Its shares $ARDM took another nose dive this morning, tumbling 39% to $1.36 — after sliding steadily from $6.70 at the beginning of last December.
Getting over this hurdle will neither be cheap or quick.
The Hayward, CA-based company says the FDA wants a new Phase III trial that can provide evidence of two years or more of durability in preventing “the co-primary endpoints of frequency and severity of exacerbations.” Regulators are also looking for independent verification of its current Phase III data, a human factors study to back up the label and an in vitro report on the drug release method development.
Aradigm CEO Igor Gonda says the company plans to meet with the FDA on resubmission, while pursuing an approval in the EU.

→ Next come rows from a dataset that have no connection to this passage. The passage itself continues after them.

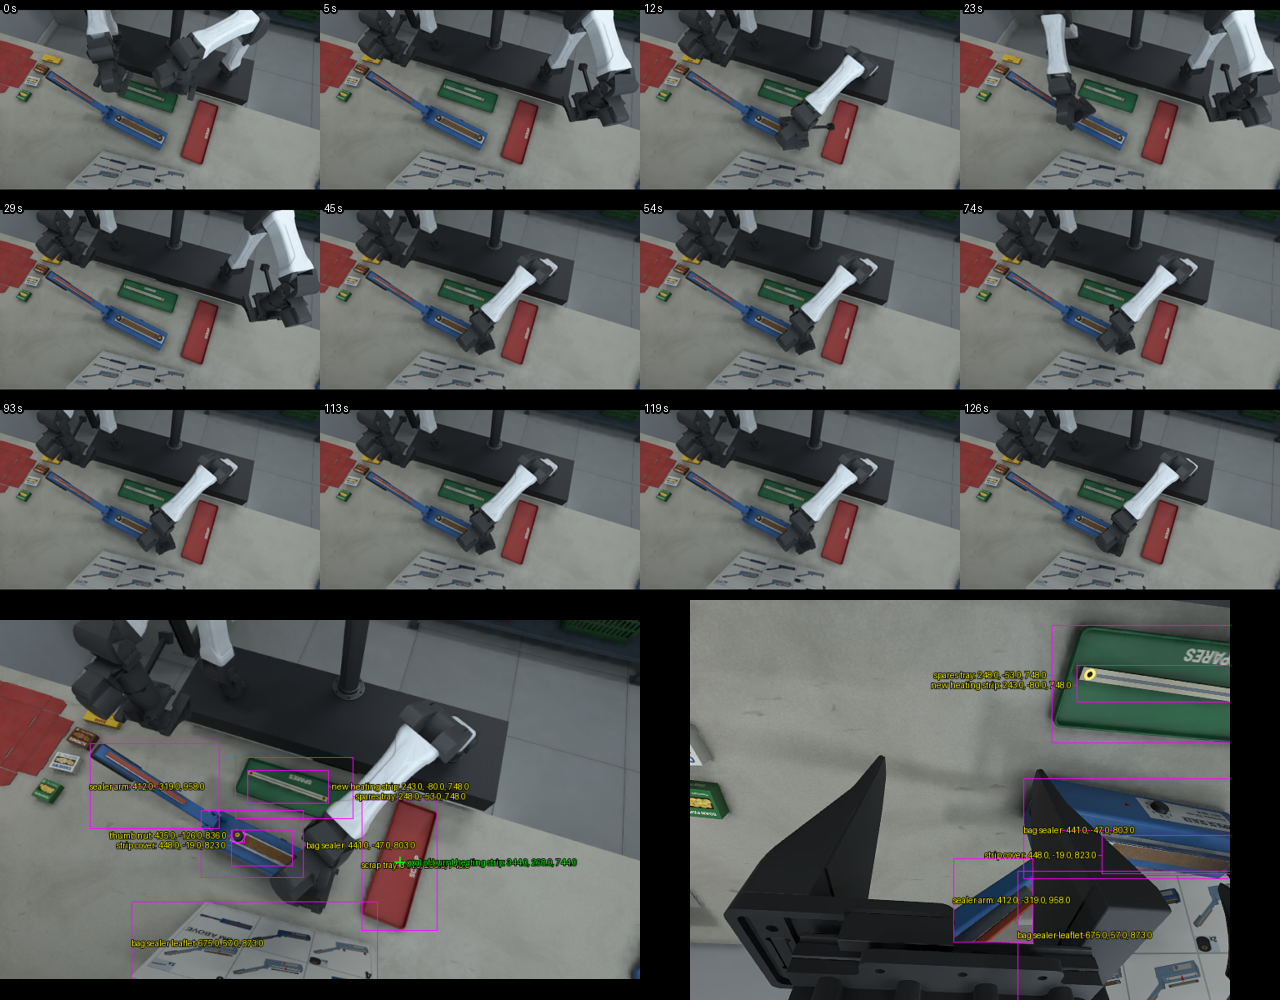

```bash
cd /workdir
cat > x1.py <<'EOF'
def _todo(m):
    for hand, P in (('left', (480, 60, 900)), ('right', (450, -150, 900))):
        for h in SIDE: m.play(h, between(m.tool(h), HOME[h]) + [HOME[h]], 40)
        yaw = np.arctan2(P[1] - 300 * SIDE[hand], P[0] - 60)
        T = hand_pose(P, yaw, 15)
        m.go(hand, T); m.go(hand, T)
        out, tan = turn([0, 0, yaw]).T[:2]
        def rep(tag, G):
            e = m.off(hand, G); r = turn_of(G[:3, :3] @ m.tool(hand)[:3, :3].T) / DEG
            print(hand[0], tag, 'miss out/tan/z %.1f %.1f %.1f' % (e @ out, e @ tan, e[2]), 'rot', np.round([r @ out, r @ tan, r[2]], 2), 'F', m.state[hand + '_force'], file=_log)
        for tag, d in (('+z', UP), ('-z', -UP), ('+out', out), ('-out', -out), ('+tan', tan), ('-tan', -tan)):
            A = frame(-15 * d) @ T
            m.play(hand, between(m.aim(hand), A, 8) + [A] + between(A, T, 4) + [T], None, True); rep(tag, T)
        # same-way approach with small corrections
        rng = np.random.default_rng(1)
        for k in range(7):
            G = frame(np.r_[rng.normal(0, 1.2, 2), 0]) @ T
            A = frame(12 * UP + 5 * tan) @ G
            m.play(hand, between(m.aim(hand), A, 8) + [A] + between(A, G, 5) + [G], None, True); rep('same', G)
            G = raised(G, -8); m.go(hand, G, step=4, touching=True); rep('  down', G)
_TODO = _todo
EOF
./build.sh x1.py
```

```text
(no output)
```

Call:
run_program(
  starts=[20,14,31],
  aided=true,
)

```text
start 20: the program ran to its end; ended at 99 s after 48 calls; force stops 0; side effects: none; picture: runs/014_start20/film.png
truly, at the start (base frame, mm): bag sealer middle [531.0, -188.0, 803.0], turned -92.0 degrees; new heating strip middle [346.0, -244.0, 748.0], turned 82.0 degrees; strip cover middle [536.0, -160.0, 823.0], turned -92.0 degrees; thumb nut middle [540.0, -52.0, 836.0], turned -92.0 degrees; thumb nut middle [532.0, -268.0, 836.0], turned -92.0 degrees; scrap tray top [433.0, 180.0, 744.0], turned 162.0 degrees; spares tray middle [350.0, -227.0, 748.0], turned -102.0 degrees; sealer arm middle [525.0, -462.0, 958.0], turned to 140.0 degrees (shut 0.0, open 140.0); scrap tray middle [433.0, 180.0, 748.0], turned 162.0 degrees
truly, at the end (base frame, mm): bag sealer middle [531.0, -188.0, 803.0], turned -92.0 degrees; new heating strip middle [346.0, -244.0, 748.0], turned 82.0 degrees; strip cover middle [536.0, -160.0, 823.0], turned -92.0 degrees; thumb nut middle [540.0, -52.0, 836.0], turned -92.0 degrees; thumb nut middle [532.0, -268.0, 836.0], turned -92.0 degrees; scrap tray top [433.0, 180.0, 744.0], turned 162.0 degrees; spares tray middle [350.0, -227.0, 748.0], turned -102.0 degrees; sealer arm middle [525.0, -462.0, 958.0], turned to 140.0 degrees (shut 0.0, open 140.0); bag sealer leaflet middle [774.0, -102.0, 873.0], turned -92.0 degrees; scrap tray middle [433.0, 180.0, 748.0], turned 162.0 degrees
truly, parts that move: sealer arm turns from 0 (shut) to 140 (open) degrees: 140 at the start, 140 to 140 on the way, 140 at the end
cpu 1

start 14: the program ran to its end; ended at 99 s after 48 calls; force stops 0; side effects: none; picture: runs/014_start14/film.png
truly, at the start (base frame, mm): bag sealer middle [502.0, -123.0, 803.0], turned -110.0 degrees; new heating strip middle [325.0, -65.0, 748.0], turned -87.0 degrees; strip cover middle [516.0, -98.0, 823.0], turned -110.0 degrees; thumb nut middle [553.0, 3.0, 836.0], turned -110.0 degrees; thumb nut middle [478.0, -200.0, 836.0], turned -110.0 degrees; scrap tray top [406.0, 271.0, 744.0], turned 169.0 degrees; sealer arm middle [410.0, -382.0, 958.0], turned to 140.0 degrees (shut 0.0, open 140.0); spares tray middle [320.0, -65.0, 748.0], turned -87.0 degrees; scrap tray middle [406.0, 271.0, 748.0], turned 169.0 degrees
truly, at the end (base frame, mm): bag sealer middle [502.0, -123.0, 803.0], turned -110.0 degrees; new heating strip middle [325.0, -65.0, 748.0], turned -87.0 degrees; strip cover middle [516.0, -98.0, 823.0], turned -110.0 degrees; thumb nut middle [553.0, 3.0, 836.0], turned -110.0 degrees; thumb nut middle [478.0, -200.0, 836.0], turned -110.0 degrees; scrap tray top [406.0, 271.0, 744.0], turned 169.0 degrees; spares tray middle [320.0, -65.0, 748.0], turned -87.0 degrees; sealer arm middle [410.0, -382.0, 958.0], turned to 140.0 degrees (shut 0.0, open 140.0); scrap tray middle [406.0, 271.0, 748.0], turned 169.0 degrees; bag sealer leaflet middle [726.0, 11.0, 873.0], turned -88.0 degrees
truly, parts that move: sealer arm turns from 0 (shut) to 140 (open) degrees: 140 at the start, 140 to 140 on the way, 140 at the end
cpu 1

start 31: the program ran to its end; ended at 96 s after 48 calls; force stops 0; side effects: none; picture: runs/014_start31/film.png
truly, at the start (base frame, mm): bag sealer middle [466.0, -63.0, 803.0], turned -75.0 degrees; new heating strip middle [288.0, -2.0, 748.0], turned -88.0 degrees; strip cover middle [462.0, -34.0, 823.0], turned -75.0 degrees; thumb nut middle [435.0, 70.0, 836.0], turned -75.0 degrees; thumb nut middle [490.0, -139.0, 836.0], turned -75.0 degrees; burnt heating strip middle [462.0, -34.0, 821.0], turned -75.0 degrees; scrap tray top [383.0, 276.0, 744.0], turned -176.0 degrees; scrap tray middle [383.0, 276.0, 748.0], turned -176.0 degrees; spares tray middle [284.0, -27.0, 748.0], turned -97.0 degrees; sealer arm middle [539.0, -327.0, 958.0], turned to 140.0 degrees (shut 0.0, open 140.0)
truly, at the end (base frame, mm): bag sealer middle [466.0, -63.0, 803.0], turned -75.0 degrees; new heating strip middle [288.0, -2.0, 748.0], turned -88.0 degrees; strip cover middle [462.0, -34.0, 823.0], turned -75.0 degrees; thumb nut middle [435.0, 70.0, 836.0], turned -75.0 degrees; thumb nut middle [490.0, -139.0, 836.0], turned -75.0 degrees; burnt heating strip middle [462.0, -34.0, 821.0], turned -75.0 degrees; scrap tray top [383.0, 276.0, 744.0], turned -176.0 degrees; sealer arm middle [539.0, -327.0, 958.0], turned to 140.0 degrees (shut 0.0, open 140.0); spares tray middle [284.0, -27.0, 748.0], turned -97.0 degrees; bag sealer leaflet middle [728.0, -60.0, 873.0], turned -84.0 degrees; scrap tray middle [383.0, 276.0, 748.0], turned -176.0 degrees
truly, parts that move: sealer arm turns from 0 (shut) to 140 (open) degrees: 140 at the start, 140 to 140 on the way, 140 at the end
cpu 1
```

New FDA commissioner Scott Gottlieb had pledged to start opening up on CRLs when he was confirmed for the top job at the FDA. But in the meantime he’s decided to renege on that promise, looking for a compromise on transparency through a new trial program that rests on voluntary submission of some info. Companies are still free to present CRLs any way they like, despite criticism from regulators that not all biopharma companies are entirely upfront about why their drugs are rejected.